Chemists work in a similar way when inventing new compounds. Researchers at the U.S. Department of Energy’s (DOE) Argonne National Laboratory, Northwestern University and The University of Chicago have developed a new method for discovering and making new crystalline materials with two or more elements.
“We are not concerned with making known materials better but with discovering materials no one knew about or theorists imagined even existed.” — Mercouri Kanatzidis, chemistry professor at Northwestern University with a joint appointment at Argonne
“We expect that our work will prove extremely valuable to the chemistry, materials and condensed matter communities for synthesizing new and currently unpredictable materials with exotic properties,” said Mercouri Kanatzidis, a chemistry professor at Northwestern with a joint appointment at Argonne.
“Our invention method grew out of research on unconventional superconductors,” said Xiuquan Zhou, a postdoc at Argonne and first author of the paper. “These are solids with two or more elements, at least one of which is not a metal. And they cease to resist the passage of electricity at different temperatures — anywhere from colder than outer space to that in my office.”
Over the last five decades, scientists have discovered and made many unconventional superconductors with surprising magnetic and electrical properties. Such materials have a wide gamut of possible applications, such as improved power generation, energy transmission and high-speed transportation. They also have the potential for incorporation into future particle accelerators, magnetic resonance imaging systems, quantum computers and energy-efficient microelectronics.
The team’s invention method starts with a solution made of two components. One is a highly effective solvent. It dissolves and reacts with any solids added to the solution. The other is not as good a solvent. But it is there for tuning the reaction to produce a new solid upon addition of different elements. This tuning involves changing the ratio of the two components and the temperature. Here, the temperature is quite high, from 750 to 1,300 degrees Fahrenheit.
“We are not concerned with making known materials better but with discovering materials no one knew about or theorists imagined even existed,” Kanatzidis noted. “With this method, we can avoid reaction pathways to known materials and follow new paths into the unknown and unpredicted.”
As a test case, the researchers applied their method to crystalline compounds made of three to five elements. As recently reported in Nature, their discovery method yielded 30 previously unknown compounds. Ten of them have structures never seen before.
The team prepared single crystals of some of these new compounds and characterized their structures at UChicago’s ChemMatCARS beamline at 15-ID-D and the X-ray Science Division’s 17-BM-B of the Advanced Photon Source, a DOE Office of Science user facility at Argonne. “With beamline 17-BM-B of the APS, we were able to track the evolution of the structures for the different chemical phases that formed during the reaction process,” said 17-BM-B beamline scientist Wenqian Xu.

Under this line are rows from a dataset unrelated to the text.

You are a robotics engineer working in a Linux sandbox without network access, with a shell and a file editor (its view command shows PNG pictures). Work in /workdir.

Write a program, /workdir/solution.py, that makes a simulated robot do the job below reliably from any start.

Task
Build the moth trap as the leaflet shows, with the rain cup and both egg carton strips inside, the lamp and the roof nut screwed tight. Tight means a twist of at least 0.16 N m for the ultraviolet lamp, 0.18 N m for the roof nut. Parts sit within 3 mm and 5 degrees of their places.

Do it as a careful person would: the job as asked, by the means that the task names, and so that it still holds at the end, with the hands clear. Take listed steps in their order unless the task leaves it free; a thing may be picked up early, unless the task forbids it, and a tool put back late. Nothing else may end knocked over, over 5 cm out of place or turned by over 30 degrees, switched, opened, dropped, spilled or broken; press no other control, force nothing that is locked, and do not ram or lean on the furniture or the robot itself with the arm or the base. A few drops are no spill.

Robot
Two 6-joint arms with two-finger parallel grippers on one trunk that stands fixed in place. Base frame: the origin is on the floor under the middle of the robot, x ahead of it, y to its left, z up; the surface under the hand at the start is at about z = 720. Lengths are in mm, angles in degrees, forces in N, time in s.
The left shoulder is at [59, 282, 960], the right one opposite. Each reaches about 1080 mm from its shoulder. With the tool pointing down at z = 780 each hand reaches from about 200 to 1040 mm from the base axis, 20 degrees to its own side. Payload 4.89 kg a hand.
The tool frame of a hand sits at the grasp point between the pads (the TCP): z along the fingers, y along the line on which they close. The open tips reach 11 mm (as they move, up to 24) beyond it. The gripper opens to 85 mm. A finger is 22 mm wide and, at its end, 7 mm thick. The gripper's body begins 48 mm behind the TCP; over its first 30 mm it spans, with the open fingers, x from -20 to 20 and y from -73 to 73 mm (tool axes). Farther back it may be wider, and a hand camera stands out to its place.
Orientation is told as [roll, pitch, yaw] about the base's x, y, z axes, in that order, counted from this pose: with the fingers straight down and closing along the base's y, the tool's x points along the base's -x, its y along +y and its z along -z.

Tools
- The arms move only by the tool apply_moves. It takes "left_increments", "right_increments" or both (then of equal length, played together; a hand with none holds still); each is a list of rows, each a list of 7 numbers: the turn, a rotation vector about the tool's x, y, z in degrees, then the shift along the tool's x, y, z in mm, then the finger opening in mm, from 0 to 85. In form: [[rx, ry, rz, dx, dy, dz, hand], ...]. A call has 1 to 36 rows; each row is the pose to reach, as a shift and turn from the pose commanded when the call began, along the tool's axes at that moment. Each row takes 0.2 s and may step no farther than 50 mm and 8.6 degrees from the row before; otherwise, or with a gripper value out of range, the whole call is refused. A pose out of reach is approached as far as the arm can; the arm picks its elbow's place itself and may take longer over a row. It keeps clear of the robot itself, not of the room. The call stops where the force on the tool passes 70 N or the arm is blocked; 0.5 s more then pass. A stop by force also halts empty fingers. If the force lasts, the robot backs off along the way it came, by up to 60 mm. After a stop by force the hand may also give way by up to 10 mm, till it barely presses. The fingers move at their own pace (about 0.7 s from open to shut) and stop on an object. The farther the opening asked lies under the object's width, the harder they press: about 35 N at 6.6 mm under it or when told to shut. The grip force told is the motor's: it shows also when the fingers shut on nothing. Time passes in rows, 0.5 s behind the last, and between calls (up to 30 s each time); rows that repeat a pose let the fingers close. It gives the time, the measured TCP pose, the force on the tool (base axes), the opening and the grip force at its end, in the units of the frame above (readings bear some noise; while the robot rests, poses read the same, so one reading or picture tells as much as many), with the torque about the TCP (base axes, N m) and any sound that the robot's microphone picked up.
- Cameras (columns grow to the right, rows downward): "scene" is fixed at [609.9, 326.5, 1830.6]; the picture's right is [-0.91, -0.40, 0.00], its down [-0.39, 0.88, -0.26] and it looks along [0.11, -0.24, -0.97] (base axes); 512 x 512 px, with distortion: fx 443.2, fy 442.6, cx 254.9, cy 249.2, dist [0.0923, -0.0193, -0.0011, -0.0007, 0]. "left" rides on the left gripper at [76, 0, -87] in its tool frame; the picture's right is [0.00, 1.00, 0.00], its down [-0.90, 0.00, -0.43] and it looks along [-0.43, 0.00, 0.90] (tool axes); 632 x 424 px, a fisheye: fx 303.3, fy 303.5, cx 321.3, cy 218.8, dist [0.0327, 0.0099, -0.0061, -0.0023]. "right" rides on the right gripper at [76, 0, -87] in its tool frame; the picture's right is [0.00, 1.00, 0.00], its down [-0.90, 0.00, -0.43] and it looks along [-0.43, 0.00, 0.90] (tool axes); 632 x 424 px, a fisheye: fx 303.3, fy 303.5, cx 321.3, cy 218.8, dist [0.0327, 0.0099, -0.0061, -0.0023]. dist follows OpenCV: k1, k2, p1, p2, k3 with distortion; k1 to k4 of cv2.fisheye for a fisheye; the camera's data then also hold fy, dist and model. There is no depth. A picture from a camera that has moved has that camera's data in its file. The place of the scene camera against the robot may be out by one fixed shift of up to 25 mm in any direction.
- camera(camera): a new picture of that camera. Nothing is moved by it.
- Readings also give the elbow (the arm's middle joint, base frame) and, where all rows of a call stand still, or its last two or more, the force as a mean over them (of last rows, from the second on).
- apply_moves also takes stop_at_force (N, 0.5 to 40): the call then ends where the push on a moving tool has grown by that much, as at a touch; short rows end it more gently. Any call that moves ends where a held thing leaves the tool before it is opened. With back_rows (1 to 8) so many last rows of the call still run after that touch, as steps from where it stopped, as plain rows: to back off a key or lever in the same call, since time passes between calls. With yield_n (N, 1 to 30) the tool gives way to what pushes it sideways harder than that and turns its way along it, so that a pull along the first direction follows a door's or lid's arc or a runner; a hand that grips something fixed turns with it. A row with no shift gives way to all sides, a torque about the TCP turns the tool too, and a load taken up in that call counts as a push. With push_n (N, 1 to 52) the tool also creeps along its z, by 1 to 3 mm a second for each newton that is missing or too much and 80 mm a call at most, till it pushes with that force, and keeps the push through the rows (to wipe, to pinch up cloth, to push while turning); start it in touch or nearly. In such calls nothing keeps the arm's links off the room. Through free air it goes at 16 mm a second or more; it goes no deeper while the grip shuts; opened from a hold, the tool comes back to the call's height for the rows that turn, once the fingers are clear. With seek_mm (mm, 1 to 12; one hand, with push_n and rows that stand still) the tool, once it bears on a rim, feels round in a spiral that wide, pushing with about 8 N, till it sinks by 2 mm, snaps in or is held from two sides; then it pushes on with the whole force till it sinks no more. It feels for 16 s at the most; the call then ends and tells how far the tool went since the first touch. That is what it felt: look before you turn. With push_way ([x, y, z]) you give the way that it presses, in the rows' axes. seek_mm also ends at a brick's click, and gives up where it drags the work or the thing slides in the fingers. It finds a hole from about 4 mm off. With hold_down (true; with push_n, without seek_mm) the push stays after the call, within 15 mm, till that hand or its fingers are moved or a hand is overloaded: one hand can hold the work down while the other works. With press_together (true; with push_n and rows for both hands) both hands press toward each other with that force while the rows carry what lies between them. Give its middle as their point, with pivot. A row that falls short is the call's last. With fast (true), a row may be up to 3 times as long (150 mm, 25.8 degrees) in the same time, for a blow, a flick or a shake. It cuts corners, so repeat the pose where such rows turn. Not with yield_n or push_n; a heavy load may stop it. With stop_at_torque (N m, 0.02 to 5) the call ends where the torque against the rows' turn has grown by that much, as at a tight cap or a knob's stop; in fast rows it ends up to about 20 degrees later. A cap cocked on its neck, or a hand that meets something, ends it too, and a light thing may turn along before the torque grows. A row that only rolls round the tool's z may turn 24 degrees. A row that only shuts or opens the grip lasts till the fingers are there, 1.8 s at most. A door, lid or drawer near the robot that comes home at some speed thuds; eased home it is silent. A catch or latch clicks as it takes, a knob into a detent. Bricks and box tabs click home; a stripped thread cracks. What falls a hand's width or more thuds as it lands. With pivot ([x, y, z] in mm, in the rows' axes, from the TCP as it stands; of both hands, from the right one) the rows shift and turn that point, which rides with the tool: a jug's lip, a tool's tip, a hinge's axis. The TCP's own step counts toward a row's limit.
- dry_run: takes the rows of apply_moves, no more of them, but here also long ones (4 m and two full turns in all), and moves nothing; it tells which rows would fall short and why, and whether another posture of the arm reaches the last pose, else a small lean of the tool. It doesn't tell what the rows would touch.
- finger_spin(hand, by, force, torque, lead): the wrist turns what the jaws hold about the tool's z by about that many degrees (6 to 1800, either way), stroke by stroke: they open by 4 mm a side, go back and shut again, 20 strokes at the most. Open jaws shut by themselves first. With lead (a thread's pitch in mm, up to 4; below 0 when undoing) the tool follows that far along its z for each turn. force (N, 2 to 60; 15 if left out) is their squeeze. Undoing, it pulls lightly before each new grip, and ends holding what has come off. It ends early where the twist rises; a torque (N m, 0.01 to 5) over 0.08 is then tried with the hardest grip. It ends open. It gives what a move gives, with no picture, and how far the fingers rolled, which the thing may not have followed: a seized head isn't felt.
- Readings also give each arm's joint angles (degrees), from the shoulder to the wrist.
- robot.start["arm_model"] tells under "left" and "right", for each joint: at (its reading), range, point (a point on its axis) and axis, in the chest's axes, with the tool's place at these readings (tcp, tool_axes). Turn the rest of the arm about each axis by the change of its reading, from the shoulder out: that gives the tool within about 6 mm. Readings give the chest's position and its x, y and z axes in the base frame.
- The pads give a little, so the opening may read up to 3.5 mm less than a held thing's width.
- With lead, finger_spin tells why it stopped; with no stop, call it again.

“Traditionally, chemists have invented and made new materials relying only on knowledge of the starting ingredients and final product,” Zhou said. “The APS data allowed us to also take into account the intermediate products that form during a reaction.”
The Center for Nanoscale Materials, another DOE Office of Science user facility at Argonne, contributed key experimental data and theoretical calculations to the project.
And this is only the beginning of what is possible, since the method can be applied to almost any crystalline solid. It can also be applied to producing many different crystal structures. That includes multiple stacked layers, a single layer an atom thick and chains of molecules that are not linked. Such unusual structures have different properties and are key to developing next-generation materials applicable to not only superconductors, but also microelectronics, batteries, magnets and more.
This research was supported by the DOE’s Office of Science, Basic Energy Sciences program.
The associated Nature paper is titled “Discovery of chalcogenides structures and compositions using mixed fluxes.” Besides Zhou, Kanatzidis and Xu, authors include C. V. S. Kolluru, L. Wang, T. Chang, Y.-S. Chen, L. Yu, J. Wen, M. K. Y. Chan and D.-Y. Chung.
About Argonne’s Center for Nanoscale Materials
The Center for Nanoscale Materials is one of the five DOE Nanoscale Science Research Centers, premier national user facilities for interdisciplinary research at the nanoscale supported by the DOE Office of Science. Together the NSRCs comprise a suite of complementary facilities that provide researchers with state-of-the-art capabilities to fabricate, process, characterize and model nanoscale materials, and constitute the largest infrastructure investment of the National Nanotechnology Initiative. The NSRCs are located at DOE’s Argonne, Brookhaven, Lawrence Berkeley, Oak Ridge, Sandia and Los Alamos National Laboratories. For more information about the DOE NSRCs, please visit https://science.osti.gov/User-Facilities/User-Facilities-at-a-Glance.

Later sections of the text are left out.